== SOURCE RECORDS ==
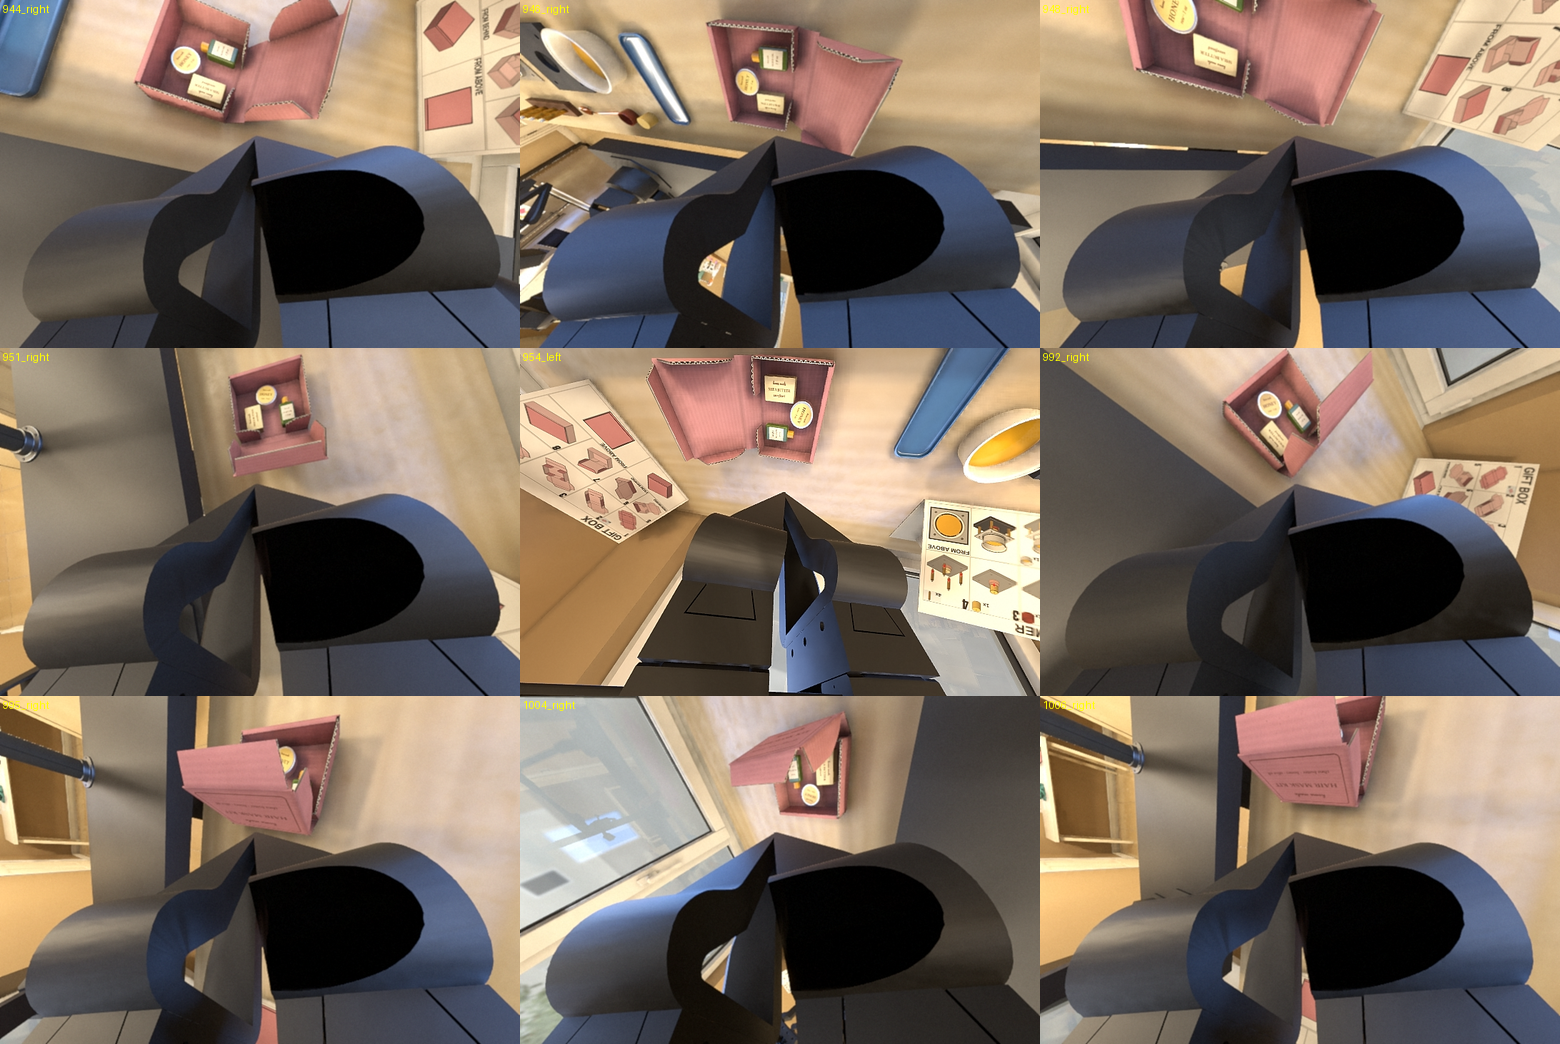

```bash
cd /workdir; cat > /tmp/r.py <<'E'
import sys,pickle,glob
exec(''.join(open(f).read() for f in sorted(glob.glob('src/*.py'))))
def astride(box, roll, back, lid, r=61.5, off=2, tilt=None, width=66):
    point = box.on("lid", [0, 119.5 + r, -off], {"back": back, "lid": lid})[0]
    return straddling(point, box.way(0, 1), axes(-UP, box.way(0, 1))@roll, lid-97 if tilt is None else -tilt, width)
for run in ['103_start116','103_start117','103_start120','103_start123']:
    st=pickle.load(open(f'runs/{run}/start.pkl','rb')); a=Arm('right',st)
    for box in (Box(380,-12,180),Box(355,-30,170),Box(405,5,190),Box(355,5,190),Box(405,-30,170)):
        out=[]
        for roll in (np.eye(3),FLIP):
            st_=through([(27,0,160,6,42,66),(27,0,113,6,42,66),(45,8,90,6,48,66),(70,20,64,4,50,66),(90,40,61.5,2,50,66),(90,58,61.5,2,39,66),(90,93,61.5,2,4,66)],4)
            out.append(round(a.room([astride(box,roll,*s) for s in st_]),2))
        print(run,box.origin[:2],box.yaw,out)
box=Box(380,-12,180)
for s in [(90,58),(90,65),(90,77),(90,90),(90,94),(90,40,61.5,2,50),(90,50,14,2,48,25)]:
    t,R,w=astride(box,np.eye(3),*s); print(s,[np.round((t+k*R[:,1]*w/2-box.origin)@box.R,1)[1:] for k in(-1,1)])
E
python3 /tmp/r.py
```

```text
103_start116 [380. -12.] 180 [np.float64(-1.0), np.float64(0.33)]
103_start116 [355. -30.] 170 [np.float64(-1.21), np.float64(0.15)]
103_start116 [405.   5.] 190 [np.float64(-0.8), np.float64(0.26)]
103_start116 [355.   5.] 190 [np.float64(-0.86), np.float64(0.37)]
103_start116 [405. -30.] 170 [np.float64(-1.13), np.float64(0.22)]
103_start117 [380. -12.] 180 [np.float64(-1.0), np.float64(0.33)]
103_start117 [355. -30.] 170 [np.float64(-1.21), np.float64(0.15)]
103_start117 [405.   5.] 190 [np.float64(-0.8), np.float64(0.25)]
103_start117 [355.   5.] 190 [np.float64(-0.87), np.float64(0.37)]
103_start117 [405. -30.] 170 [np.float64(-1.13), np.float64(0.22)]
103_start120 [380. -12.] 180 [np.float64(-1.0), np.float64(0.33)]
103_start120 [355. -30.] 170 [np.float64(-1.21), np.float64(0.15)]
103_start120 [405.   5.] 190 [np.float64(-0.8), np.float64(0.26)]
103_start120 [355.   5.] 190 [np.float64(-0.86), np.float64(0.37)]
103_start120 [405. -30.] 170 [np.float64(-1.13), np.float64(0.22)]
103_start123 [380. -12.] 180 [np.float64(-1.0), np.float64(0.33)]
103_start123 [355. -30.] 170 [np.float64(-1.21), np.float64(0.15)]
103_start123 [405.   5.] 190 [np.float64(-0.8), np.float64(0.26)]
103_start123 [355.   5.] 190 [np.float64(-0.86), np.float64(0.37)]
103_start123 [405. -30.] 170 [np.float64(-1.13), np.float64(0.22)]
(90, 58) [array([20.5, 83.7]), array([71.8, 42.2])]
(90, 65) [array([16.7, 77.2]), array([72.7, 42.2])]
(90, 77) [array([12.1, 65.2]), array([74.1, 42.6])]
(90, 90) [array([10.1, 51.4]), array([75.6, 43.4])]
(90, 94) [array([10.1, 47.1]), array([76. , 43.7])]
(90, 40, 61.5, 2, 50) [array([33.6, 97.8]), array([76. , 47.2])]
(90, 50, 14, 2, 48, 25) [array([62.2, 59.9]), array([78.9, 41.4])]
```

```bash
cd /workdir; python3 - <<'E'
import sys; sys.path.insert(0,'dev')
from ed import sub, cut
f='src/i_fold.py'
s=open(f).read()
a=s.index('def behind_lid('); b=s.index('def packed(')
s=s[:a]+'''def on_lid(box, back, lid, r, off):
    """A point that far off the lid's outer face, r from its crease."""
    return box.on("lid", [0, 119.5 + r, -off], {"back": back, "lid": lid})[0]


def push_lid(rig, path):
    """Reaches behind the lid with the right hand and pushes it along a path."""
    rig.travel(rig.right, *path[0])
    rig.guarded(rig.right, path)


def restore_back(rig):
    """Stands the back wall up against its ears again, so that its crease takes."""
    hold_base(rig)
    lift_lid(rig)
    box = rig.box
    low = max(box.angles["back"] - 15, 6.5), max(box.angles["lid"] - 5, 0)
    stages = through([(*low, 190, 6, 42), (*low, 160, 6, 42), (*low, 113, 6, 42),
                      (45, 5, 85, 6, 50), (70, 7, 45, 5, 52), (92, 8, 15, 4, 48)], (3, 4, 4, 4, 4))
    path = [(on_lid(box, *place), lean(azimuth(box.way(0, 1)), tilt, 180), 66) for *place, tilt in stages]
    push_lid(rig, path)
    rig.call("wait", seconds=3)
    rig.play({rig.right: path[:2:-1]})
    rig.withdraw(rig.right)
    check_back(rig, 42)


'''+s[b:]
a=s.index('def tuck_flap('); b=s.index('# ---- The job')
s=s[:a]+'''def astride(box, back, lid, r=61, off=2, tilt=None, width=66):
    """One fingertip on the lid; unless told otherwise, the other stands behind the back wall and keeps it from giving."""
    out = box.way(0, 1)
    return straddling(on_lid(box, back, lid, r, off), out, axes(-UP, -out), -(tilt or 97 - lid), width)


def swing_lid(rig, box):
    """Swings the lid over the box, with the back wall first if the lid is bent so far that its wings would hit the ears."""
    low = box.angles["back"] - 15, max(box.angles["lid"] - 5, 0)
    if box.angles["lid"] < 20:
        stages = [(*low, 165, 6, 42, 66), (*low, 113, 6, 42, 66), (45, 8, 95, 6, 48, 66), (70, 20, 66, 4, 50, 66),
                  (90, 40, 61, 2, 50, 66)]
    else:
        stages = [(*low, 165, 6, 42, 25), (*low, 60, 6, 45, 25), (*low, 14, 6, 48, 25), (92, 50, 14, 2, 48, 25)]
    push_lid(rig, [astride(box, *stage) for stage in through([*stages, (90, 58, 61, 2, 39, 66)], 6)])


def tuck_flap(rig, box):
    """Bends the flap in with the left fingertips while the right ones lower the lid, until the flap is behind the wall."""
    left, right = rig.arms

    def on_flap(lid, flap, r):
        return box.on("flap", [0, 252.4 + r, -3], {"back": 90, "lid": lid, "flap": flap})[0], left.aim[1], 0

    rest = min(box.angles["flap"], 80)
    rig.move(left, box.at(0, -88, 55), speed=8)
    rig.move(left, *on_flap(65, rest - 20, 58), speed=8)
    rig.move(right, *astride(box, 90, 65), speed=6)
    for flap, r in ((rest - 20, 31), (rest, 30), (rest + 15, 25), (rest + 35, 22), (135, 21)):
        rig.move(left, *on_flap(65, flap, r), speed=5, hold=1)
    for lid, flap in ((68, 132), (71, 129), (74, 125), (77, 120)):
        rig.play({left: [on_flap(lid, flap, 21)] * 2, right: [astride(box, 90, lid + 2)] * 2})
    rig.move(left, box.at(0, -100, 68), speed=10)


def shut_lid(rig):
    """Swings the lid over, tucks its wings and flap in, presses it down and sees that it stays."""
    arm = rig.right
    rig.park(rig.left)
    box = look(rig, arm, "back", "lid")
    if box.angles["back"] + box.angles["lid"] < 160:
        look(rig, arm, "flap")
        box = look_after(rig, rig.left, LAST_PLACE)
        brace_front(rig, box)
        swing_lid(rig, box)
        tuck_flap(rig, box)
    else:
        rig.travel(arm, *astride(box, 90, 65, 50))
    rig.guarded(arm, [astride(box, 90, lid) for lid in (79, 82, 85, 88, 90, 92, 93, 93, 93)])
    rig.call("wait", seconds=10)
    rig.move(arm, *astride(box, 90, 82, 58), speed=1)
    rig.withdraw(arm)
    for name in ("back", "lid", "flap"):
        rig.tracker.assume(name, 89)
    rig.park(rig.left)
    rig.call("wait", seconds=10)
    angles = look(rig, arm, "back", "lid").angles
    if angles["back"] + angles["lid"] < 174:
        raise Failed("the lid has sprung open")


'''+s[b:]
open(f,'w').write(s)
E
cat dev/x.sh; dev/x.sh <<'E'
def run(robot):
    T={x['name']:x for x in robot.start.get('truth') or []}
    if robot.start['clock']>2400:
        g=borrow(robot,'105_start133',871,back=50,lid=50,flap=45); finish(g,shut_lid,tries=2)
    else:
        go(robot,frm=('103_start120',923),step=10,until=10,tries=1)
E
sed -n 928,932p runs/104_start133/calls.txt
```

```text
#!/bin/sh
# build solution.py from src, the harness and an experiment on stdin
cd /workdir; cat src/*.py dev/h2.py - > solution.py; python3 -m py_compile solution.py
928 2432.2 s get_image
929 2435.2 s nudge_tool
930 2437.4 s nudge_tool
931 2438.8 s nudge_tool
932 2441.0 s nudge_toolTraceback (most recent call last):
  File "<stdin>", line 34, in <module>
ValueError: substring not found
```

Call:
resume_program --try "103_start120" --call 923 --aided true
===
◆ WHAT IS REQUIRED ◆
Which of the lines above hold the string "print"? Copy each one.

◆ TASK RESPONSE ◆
        print(run,box.origin[:2],box.yaw,out)
    t,R,w=astride(box,np.eye(3),*s); print(s,[np.round((t+k*R[:,1]*w/2-box.origin)@box.R,1)[1:] for k in(-1,1)])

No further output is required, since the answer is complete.